I have doubt about this when says a naturally subspace does not actually mean which there is a natural identification of $(V/U)^*$ to the set of all the annihilators $U$ in $V$ under a map more than a subspace?

Clearly exists an epimorphism $f: V \twoheadrightarrow V/U $ and we can associate the map $f^t: (V/U)^* \rightarrow V^*$ by $h\mapsto h\circ f$, where $h\in (V/U)^*$, so $f^t[\,(V/U)^*]= \{\text{the annihilators of U in V} \}$, or there exist a natural identification of $(V/U)^*$ to the set of all the annihilators $U$ in $V$ under $f^t$? Am I completely off track or my intuition is correct?

Claim: Let $f, f^t$ as define above then $f^t[\,(V/U)^*]= \{\text{the annihilators of U in V} \}$

Proof of claim: ($\Rightarrow$) $T\in f^t[\,(V/U)^*]$, so $T=h\circ f$ for some $h\in (V/U)^*$, i.e., $h: V/U \rightarrow \mathbb{F}$. If $x\in U$, so $f(x)= x+U= U$ and then $h(f(x))= h(U)=0$.

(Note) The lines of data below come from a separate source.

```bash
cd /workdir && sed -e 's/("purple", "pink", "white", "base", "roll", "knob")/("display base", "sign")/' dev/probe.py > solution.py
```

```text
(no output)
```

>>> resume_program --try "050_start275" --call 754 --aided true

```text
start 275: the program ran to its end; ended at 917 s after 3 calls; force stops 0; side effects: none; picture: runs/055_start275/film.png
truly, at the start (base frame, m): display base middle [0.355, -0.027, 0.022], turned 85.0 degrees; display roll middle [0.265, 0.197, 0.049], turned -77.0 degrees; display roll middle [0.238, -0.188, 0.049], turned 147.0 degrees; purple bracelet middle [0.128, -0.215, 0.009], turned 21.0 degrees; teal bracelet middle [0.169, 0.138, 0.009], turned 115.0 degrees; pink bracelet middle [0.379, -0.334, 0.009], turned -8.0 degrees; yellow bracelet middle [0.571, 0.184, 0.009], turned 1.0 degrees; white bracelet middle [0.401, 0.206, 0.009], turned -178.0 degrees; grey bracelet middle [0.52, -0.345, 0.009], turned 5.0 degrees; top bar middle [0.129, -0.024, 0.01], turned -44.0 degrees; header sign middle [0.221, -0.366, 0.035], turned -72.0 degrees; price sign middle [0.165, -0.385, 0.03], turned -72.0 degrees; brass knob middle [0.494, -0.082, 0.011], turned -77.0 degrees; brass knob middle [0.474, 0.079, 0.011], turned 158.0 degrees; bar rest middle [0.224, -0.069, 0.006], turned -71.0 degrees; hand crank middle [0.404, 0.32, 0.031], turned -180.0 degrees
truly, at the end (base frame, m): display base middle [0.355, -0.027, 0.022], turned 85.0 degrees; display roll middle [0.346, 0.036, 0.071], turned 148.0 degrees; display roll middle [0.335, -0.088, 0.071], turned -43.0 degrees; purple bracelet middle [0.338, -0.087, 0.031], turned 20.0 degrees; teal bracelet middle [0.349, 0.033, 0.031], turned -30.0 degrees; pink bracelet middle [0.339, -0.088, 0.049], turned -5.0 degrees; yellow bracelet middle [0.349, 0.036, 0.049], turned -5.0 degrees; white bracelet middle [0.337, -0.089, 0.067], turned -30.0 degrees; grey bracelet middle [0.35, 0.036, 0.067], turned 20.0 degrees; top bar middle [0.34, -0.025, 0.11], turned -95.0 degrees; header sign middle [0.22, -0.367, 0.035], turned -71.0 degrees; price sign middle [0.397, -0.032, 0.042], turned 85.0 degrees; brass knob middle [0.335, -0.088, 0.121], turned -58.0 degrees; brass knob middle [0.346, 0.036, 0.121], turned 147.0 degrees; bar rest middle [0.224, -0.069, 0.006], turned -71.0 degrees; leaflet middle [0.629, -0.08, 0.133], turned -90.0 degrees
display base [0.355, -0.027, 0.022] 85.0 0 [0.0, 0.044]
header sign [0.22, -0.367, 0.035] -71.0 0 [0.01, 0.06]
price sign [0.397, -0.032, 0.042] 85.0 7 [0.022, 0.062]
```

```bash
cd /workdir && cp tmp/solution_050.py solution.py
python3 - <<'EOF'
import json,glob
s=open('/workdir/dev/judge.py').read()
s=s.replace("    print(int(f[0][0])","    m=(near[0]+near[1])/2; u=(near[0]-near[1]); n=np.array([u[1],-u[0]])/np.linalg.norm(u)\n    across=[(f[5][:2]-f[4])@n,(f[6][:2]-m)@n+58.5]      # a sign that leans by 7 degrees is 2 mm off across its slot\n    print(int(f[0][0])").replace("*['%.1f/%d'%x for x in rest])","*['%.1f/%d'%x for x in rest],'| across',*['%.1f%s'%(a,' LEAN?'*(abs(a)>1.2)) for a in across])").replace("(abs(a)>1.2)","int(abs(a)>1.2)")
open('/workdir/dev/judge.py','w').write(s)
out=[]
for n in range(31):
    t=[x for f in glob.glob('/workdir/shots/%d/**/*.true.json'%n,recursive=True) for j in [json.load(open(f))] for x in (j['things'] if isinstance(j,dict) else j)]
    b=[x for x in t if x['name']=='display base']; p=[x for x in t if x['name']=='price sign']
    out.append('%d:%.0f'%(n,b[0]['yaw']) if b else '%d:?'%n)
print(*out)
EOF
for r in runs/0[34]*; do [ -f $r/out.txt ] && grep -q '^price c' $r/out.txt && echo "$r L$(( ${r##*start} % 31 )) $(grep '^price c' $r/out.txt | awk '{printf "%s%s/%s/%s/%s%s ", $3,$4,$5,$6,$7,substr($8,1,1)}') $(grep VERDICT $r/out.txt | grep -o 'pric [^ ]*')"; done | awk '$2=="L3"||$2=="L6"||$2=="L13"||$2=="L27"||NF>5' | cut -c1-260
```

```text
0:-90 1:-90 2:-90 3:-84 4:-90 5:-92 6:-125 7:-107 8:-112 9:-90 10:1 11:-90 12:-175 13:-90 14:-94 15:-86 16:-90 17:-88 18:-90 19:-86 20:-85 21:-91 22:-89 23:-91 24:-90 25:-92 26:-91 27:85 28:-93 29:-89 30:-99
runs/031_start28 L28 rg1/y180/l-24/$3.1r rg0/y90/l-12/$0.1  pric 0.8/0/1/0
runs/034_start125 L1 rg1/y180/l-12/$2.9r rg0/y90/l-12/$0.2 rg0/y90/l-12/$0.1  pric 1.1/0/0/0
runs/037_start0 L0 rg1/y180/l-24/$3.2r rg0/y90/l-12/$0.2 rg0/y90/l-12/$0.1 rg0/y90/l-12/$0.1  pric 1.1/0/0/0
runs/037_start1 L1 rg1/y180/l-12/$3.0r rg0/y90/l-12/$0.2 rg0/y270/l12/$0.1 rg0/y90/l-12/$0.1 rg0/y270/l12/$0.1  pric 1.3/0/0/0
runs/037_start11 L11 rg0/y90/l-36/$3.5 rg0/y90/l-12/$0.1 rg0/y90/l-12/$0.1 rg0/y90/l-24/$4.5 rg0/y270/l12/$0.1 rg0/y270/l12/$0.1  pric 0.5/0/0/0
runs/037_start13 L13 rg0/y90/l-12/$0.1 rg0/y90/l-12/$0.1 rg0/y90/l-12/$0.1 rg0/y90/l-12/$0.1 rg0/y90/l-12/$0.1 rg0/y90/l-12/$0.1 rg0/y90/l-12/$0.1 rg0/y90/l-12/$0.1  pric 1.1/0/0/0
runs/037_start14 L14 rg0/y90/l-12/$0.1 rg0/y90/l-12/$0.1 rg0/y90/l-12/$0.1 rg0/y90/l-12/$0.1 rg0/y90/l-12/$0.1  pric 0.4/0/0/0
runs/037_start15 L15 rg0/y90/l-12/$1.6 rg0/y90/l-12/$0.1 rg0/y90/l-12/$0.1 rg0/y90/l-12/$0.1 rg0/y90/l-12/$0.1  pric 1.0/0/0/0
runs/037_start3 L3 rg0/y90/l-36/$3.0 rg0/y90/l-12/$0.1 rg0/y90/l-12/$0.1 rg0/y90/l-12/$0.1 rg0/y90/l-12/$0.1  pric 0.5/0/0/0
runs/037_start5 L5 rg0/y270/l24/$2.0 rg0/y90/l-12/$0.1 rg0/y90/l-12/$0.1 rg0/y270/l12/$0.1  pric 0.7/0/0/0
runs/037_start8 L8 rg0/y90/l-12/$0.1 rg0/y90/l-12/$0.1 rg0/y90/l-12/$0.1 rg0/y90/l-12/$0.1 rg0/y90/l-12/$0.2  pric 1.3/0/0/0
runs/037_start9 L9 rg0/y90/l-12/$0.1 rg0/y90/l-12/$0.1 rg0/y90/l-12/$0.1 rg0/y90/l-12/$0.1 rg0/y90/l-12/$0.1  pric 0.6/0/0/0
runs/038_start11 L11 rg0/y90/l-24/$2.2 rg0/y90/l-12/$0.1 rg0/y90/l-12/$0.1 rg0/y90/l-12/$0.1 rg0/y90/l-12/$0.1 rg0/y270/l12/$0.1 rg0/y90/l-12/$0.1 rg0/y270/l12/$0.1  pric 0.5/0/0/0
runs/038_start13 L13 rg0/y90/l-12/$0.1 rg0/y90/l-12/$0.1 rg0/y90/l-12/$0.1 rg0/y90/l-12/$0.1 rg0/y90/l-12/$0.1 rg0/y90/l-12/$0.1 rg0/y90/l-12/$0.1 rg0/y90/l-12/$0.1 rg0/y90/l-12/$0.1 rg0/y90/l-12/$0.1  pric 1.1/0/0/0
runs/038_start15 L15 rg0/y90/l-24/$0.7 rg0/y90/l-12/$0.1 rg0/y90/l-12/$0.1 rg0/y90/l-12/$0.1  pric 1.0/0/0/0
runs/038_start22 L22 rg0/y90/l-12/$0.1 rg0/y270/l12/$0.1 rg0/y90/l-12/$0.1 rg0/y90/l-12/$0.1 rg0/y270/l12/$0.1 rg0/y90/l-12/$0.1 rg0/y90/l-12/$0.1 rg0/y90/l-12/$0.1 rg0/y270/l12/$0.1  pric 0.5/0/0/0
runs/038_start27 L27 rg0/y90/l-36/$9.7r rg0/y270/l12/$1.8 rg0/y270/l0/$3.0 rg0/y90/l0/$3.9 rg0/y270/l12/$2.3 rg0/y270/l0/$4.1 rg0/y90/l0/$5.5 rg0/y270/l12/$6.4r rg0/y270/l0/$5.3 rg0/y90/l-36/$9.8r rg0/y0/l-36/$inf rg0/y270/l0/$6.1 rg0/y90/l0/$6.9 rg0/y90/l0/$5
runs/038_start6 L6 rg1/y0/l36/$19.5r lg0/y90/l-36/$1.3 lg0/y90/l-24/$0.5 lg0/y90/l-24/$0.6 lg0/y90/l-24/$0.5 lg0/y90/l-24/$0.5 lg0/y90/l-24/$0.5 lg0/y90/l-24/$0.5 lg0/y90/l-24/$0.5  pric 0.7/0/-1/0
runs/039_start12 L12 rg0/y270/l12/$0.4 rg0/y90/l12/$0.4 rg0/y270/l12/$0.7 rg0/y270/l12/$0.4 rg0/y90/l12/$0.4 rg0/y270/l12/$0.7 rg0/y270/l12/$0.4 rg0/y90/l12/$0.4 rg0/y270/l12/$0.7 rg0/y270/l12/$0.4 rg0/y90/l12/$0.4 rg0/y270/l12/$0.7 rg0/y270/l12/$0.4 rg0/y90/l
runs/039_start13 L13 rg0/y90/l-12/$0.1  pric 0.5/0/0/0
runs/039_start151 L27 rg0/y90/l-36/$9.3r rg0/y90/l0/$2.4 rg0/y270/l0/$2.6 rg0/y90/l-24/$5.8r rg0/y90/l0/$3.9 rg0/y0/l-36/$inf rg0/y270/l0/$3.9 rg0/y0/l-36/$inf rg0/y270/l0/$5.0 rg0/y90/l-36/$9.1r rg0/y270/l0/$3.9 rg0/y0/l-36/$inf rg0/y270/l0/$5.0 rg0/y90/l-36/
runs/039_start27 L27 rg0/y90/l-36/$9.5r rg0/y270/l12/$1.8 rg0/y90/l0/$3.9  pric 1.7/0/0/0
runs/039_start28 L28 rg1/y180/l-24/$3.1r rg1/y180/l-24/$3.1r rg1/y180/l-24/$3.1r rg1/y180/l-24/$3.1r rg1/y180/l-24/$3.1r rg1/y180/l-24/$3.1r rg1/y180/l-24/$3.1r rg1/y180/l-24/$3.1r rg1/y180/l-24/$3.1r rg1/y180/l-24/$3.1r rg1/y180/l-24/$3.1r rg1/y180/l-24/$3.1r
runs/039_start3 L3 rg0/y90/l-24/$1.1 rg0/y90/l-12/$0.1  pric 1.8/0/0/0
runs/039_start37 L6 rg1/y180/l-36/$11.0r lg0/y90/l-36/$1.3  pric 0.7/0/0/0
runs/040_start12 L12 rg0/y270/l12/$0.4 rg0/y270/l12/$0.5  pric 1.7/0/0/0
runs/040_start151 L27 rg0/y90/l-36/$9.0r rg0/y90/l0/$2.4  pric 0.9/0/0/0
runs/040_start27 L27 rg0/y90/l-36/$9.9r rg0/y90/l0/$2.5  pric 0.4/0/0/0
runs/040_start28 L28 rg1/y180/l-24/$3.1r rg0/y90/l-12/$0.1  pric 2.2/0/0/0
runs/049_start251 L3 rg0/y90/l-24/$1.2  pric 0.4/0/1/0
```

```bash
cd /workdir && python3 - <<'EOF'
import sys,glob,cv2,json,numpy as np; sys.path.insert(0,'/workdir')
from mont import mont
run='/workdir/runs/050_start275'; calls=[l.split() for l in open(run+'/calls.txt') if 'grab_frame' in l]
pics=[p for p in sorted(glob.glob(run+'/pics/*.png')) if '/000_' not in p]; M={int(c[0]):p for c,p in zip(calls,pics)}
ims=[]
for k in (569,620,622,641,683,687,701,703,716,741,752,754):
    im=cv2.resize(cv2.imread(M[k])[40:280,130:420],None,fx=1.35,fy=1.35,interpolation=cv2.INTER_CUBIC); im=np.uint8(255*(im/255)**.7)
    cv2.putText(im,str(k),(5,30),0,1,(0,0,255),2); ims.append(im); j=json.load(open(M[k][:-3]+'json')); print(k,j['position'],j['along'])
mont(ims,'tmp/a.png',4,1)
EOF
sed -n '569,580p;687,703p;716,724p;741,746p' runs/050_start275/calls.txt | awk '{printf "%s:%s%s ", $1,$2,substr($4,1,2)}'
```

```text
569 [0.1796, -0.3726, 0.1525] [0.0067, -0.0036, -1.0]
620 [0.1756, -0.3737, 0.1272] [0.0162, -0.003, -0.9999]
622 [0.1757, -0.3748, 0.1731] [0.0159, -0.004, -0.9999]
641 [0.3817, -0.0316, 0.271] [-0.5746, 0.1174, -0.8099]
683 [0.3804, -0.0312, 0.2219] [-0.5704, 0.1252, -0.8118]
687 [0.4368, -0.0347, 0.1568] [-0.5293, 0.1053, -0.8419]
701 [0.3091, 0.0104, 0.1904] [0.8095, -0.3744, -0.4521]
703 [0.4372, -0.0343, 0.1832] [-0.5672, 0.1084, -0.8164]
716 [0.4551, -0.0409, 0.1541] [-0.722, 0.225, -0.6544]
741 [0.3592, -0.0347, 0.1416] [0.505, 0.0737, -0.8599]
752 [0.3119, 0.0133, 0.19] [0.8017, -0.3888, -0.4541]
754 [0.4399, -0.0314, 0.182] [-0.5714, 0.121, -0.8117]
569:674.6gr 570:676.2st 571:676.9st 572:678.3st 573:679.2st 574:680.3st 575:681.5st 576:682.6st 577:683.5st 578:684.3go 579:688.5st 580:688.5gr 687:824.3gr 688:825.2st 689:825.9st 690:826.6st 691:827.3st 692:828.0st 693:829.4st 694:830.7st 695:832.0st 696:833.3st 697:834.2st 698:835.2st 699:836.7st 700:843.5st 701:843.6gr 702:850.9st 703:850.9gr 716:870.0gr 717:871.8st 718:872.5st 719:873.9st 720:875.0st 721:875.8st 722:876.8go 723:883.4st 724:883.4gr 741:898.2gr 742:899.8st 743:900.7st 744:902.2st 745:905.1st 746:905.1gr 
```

($\Leftarrow$) Let $T\in \{\text{the annihilators of U in V} \}$, i.e., $T(x)=0$ whenever $x\in U$. Let define $\overline{T}: V/U \rightarrow \mathbb{F}$ by the formula $\overline{T}(x+U)=T(x)$, we claim that $\overline{T}\circ f=T$, let $x\in V$ so $(\overline{T}\circ f) (x)=\overline{T}(f(x))=\overline{T}(x+U)=T(x)$. Then $\overline{T}\circ f= f^t(\overline{T})=T$, i.e., $T\in f^t[\,(V/U)^*]$.

One more thing is very natural in the literature read that if $V$ is a vector space (a finite dimensional vector space) then is the dual of other space, that doesn't really mean that $V$ is isomorphic to the dual of other space instead of is the dual of some other space because not all the vector spaces are the set of linear functionals?

Thanks in advance.

Edit: If $U$ is a subspace of $V$ (and $V$ is finite dimensional vector space), clearly we have $V= U \oplus U'$ and $U'\cong V/U$ ($U'\hookrightarrow V \twoheadrightarrow V/U$) then we can conclude that $(V/U)^* \cong (U')^*$ and is not difficult to show that $(U')^*$ contain all the annihilators of $U$ in $V$ is in that way in which as says in the book "the dual of the quotient space $V/U$ is naturally a subspace of $V$, namely the annihilators of $U$ in $V$" because we can identified naturally with $(U')^*$?

Edit: Other thing: In other part says 'If we choose a basis of $V$, and use it to identify elements of V with “column vectors” of length n, then elements of $V^*$ correspond to “row vectors” of the same length'. Why is this true?

Clearly if we set $\mathcal{B}= \{v_1,..v_n\}$ be a basis for $V$, any element of $V$, says $v\in V$ can be expresses uniquely as $v=\sum_i a_i v_i$, so we can associate $v\mapsto [V]^\mathcal{B}$ which is the vector column. Now if $\mathcal{B^*}= \{v_1^*..v_n^*\}$ is the dual basis for $V^*$, so for any $f\in V^*$ we have $f= \sum_i f(v_i)v_i^*$ but I can't see in which sense we can associate it to a row vector $[f]_{B^*}$, naturally?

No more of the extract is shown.